Just to take those points one at a time:

• Sweeping homeless people into FEMA-style tents? So much for "housing first." This dehumanizing policy would mean forcing people to abandon their belongings against their wishes, all while wasting money on a temporary solution that won't solve the main problem that people have, which is housing.

• People don't "choose to live in the streets" because they want to. They refuse shelter and services because they believe it's the best option for them, given their situation.
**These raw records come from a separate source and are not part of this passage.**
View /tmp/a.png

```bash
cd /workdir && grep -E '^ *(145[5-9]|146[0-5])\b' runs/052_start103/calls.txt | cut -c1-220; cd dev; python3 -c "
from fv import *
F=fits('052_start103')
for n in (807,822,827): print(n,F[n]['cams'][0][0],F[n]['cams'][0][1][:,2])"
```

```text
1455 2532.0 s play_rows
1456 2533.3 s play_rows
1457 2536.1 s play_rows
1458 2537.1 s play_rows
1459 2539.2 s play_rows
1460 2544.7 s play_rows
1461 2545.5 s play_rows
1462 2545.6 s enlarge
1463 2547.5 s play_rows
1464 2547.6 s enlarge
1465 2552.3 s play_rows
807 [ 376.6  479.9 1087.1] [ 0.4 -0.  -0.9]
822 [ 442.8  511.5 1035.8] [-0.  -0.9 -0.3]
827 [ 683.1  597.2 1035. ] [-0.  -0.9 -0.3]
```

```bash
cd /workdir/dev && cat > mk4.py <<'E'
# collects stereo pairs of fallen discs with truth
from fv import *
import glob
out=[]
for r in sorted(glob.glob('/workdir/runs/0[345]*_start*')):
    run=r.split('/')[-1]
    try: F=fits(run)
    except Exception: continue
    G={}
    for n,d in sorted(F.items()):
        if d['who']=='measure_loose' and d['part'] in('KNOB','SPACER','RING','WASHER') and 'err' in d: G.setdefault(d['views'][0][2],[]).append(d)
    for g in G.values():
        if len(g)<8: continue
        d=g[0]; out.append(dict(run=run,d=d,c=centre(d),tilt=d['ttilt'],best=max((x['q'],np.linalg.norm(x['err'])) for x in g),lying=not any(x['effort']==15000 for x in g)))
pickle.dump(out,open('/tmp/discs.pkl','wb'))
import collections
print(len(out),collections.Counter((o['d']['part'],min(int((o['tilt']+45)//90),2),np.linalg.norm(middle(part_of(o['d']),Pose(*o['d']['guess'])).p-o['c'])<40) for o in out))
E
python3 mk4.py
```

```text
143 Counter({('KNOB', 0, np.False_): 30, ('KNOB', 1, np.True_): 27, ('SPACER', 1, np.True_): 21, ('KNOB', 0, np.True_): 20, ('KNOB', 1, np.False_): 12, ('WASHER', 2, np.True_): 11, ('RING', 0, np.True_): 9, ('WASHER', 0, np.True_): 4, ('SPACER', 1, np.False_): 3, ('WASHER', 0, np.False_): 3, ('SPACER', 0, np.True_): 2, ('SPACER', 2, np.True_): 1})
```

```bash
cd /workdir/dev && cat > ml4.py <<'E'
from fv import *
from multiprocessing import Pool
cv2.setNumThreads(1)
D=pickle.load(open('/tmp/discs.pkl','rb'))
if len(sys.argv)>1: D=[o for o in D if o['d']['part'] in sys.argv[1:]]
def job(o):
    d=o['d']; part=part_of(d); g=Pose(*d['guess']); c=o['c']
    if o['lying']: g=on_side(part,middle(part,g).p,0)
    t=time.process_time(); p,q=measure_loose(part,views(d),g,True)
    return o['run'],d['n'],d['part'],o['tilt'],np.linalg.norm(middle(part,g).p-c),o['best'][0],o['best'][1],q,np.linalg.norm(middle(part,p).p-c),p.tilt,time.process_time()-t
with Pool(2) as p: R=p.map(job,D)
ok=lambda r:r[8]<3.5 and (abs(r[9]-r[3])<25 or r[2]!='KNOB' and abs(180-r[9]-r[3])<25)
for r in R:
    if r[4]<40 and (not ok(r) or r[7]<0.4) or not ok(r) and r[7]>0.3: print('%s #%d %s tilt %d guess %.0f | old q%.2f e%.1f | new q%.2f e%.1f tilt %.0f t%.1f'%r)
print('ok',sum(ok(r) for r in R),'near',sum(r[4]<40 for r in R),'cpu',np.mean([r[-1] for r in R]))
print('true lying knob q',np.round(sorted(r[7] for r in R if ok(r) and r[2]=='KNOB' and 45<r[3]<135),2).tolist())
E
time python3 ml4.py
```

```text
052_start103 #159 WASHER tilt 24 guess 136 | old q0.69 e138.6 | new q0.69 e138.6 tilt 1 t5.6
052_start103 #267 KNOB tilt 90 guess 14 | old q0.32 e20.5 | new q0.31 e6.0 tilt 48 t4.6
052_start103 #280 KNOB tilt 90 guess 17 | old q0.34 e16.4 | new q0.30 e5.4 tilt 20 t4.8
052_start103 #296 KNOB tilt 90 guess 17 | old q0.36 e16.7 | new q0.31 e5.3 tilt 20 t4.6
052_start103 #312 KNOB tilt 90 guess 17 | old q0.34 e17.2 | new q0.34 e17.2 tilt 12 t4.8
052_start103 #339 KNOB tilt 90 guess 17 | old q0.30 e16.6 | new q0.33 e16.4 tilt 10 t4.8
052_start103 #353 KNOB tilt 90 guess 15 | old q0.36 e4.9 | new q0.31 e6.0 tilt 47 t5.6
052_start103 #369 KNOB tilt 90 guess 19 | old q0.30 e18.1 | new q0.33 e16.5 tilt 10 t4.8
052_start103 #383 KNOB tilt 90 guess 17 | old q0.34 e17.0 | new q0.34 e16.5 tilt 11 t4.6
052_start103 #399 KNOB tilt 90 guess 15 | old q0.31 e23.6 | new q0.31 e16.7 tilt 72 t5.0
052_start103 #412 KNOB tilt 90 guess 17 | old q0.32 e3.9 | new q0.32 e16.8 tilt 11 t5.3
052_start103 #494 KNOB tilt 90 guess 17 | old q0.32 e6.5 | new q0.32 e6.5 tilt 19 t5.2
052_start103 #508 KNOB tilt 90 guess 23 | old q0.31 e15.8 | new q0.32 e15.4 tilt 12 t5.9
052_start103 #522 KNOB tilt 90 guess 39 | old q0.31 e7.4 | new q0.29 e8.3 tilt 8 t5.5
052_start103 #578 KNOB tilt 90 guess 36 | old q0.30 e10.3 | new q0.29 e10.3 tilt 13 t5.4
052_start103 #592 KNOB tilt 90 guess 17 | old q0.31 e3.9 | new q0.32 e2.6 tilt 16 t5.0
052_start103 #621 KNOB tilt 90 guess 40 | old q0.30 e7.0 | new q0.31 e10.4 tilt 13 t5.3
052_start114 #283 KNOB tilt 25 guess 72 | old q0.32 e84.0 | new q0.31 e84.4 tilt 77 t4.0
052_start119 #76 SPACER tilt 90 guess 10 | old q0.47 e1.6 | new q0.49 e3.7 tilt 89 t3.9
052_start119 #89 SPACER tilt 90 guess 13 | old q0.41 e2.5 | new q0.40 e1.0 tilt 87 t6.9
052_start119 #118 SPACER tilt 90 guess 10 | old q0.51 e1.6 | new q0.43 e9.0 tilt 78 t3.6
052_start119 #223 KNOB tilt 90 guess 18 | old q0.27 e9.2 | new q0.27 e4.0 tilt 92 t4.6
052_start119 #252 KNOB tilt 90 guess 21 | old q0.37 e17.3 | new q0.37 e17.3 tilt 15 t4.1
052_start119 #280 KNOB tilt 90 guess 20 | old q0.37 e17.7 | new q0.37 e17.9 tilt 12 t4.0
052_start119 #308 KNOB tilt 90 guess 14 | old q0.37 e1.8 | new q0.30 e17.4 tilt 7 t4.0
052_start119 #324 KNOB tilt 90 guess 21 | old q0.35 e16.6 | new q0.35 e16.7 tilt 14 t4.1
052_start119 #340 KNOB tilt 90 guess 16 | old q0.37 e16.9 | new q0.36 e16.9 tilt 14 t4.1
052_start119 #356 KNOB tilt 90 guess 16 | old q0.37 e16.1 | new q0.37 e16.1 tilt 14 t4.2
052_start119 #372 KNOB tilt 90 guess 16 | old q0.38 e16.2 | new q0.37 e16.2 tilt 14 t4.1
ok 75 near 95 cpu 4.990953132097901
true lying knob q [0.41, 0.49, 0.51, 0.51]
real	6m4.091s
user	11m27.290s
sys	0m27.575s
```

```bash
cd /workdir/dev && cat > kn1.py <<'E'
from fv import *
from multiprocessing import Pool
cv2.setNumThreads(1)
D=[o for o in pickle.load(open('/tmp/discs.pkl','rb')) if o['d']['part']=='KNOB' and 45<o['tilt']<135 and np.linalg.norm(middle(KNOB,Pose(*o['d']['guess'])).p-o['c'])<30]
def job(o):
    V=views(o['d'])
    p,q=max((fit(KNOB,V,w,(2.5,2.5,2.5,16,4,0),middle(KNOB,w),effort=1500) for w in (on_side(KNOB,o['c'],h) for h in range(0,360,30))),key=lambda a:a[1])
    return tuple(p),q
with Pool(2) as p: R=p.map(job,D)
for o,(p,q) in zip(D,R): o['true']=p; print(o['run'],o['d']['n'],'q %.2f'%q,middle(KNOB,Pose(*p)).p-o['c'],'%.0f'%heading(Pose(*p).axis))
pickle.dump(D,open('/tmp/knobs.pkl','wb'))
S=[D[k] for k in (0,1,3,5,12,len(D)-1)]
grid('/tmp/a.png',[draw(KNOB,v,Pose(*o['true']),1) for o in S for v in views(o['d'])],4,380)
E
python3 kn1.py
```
As Dan Malone, director of DESC told The Stranger last month, "When you offered them housing they had control over and that didn't come with a lot of strings, they accepted that readily."

• No, most of our homeless population have not "transplanted" here because of the "liberal policies." According to the Seattle Times, a vast majority of King County's homeless (83%) say they are from King County.

• If you think that "local business" and "restaurants" are paying the highest prices for this crisis, I just don't know what to tell you, except that your perspective is incredibly skewed. Let's set aside the obvious fact that the homeless are paying the highest price for the homeless crisis and address the "prices" businesses pay, which they claim is property crime and theft. American workers lose more money to wage theft than to property crime by a very large amount. And even if they didn't, property crime and violent crime in Seattle have reached historic lows, and some studies show that homeless people are much more likely to be the victims of violent crime than housed people. The ideology driving this whole thing is a hatred and disgust of poor people. And the only solutions that will emerge from this ideology are short-sighted, brutal, and dehumanizing ones.

The Moms have not responded for a request for comment from The Stranger, but I'll update if I hear back.

In the meantime, since the Moms have been "revealed," the PAC has raised thousands of more dollars. Cathy Huber, a Bellevue philanthropist and apparent Urban Restoration stan, dropped $1,000. They also reported a $2,500 donation from developer Greg Dunfield.